The litigation is just the latest clash in Oklahoma over tribal sovereignty since the U.S. Supreme Court’s landmark 2020 ruling, dubbed McGirt, that the Muscogee (Creek) Nation’s sprawling reservation, which includes much of Tulsa, remains intact. That ruling has since been expanded by lower courts to include several other Native American reservations covering essentially the eastern half of the state.
Since that ruling, Tulsa began referring felony and criminal misdemeanor offenses by Native Americans within Muscogee (Creek) Nation’s boundaries to the tribe for prosecution, but has declined to refer traffic offenses, according to the lawsuit.

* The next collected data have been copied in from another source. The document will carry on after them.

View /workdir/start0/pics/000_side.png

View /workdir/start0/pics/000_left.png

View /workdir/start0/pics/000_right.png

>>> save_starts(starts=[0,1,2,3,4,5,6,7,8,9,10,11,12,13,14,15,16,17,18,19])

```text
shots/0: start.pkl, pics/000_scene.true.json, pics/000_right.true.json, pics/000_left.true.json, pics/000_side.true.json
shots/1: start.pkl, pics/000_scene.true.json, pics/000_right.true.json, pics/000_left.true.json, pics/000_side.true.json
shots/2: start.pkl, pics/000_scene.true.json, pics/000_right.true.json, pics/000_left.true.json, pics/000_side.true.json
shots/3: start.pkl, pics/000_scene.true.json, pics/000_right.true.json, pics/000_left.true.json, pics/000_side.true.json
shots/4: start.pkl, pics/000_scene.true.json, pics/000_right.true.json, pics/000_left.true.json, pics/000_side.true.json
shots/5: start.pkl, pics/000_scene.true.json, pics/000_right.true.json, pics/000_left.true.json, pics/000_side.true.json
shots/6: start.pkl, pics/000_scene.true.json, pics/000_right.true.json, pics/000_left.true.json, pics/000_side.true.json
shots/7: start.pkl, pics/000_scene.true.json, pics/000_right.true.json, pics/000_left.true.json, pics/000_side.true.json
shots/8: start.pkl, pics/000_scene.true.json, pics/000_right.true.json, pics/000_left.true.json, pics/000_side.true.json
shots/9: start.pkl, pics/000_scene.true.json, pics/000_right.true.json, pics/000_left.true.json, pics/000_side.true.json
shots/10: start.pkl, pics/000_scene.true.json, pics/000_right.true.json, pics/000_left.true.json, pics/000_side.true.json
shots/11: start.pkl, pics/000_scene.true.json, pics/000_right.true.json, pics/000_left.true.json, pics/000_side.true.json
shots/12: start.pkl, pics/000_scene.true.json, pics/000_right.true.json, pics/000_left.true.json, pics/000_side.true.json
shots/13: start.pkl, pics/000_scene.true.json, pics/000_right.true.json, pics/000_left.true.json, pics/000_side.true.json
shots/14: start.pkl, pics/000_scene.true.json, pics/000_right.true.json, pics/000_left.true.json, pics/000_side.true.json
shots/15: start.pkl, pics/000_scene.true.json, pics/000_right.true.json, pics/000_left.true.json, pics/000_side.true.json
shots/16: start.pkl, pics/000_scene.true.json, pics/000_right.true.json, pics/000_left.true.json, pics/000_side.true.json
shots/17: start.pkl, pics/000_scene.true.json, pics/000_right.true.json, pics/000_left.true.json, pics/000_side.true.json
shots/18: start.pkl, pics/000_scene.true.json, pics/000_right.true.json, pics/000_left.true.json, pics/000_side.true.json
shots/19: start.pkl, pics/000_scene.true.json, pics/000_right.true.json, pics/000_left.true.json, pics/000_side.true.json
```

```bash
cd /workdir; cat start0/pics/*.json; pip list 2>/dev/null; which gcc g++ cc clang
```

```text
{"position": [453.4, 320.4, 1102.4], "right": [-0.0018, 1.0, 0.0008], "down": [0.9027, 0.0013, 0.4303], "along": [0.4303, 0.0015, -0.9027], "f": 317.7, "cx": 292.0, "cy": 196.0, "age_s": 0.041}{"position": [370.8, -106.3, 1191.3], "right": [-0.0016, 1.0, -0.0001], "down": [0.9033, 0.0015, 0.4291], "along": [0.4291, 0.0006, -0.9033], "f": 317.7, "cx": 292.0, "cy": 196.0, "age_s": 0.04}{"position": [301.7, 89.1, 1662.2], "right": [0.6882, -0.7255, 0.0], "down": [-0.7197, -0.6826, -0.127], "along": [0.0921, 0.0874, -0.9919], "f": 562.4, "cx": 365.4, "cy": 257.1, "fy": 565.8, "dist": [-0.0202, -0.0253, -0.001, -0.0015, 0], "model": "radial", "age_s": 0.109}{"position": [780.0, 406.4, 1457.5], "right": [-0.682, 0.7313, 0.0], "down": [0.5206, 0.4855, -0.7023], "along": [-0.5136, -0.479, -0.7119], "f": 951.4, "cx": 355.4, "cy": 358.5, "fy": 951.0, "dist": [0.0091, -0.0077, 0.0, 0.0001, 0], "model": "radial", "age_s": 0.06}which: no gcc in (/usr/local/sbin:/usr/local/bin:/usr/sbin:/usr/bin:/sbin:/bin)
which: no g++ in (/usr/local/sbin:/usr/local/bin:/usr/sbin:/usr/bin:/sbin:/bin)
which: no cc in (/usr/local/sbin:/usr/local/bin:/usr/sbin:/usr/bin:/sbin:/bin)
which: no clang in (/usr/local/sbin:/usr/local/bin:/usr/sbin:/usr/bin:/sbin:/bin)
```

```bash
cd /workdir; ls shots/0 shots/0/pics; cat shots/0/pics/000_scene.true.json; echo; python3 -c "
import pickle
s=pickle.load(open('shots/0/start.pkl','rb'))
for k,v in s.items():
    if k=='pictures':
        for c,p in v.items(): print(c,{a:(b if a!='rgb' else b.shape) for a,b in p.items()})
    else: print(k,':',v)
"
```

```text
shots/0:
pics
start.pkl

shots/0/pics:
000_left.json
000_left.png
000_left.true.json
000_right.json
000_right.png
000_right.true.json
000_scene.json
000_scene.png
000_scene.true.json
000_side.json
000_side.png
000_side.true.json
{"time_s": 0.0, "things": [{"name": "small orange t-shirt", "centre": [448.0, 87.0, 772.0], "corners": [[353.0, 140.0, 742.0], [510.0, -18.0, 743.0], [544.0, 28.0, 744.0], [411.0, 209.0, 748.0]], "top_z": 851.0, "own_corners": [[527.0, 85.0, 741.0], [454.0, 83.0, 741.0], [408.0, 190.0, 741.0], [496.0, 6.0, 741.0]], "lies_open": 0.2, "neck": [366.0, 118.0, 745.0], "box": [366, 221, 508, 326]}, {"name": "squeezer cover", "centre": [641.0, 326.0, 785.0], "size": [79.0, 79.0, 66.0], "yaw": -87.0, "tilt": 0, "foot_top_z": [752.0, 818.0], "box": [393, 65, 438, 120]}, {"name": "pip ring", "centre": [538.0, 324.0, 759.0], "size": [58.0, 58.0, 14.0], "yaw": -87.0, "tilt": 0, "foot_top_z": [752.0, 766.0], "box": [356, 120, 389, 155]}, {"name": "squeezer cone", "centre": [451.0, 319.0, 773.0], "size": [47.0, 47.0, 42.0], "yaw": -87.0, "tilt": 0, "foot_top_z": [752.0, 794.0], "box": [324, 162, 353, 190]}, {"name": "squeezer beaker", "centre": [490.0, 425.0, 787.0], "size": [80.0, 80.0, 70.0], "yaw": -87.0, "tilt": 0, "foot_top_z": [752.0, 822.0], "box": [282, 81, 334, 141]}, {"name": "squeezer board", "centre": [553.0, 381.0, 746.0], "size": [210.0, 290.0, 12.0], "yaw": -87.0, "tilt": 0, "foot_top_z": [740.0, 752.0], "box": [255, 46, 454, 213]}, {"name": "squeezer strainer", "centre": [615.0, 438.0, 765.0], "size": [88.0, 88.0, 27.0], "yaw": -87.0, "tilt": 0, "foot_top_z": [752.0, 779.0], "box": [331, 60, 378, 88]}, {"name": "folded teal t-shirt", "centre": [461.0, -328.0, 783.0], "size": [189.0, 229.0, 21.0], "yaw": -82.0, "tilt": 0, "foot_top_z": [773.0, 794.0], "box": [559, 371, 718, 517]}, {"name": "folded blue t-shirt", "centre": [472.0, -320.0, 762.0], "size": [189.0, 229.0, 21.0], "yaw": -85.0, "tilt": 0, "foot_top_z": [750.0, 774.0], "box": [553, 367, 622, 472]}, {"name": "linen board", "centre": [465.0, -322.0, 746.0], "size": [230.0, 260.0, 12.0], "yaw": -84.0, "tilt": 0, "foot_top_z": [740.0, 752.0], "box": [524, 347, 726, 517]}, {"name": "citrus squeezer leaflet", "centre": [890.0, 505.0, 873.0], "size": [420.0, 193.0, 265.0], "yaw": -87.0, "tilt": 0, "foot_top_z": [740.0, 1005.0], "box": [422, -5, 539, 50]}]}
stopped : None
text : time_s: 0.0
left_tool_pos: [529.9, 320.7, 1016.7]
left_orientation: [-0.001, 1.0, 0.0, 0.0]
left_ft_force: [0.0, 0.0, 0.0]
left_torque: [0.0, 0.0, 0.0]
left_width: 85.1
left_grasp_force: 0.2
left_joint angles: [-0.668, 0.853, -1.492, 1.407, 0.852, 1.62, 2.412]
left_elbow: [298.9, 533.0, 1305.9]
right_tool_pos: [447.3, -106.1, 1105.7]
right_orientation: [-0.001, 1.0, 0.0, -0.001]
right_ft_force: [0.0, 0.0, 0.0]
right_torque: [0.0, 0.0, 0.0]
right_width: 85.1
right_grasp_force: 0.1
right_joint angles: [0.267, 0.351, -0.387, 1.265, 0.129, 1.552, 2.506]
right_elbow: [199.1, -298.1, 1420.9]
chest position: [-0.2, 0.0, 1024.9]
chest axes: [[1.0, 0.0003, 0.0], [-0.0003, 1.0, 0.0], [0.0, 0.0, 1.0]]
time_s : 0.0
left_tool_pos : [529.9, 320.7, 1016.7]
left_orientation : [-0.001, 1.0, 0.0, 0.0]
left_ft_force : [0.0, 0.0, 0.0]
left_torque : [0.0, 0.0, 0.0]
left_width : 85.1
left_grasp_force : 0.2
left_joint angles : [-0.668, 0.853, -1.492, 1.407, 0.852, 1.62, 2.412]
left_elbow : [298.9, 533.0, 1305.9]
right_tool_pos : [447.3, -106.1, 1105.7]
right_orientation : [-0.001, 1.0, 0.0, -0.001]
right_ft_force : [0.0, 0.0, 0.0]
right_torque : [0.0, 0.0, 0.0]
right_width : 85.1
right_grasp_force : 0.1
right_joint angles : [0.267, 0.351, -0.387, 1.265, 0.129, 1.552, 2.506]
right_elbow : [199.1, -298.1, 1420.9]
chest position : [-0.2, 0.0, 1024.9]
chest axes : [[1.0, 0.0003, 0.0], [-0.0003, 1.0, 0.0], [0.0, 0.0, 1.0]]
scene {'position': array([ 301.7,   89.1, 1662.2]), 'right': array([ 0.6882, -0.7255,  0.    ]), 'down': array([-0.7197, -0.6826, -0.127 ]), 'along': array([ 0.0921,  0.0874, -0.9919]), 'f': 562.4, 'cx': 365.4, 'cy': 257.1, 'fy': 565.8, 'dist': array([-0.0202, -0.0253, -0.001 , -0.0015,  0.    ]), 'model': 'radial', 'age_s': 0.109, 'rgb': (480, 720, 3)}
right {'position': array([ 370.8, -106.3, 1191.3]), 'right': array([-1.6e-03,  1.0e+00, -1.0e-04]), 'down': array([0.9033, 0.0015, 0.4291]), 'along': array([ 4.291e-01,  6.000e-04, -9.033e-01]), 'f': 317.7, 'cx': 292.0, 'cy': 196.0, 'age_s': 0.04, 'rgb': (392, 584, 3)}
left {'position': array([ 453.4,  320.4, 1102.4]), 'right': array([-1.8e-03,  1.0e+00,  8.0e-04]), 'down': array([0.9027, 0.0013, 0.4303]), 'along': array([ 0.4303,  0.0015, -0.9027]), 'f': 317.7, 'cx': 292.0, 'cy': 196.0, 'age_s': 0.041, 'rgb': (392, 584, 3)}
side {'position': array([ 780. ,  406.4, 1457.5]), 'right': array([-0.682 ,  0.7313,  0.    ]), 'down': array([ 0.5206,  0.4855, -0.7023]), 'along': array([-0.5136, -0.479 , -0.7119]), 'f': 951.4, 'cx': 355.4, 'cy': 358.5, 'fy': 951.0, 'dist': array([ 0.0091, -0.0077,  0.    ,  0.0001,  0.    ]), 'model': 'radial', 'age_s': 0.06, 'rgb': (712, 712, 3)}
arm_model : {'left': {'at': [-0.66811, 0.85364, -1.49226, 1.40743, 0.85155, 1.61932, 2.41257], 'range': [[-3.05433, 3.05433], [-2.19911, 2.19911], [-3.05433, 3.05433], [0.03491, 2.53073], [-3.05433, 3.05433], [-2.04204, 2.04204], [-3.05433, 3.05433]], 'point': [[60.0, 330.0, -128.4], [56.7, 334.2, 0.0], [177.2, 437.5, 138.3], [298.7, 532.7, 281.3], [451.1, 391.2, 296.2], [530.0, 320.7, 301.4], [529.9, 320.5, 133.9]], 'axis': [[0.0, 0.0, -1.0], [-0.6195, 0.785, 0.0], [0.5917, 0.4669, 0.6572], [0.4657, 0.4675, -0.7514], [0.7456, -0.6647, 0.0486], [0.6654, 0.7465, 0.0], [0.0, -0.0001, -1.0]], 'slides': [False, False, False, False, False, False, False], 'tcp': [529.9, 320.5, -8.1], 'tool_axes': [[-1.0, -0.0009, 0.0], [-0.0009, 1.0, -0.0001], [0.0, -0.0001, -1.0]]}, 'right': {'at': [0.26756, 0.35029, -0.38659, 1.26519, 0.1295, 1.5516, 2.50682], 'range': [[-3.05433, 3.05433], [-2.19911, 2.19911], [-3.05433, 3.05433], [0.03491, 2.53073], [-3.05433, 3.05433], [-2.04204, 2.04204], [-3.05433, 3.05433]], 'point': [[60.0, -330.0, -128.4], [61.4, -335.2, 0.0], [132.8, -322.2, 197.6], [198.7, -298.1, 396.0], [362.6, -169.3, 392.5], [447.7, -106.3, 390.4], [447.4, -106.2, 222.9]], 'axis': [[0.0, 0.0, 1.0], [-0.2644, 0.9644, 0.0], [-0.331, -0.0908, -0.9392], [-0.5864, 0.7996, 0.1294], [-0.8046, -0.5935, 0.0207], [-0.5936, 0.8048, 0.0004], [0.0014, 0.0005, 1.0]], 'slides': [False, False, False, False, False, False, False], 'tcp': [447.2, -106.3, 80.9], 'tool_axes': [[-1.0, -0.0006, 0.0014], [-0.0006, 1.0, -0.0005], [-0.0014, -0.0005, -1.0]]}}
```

“Tulsa’s prosecution of Indians for conduct occurring within the Creek Reservation constitutes an ongoing violation of federal law and irreparably harms the Nation’s sovereignty by subjecting Indians within the Creek Reservation to laws and a criminal justice system other than the laws and system maintained by the Nation,” the suit states.
A spokesperson for Mayor Bynum said he is eager to work with tribal partners to resolve the issues and that the litigation is unnecessary.
“This latest lawsuit is a duplication of several lawsuits that are already pending in state and federal courts to decide these issues,” Bynum spokesperson Michelle Brooke said in a statement. She declined to comment further.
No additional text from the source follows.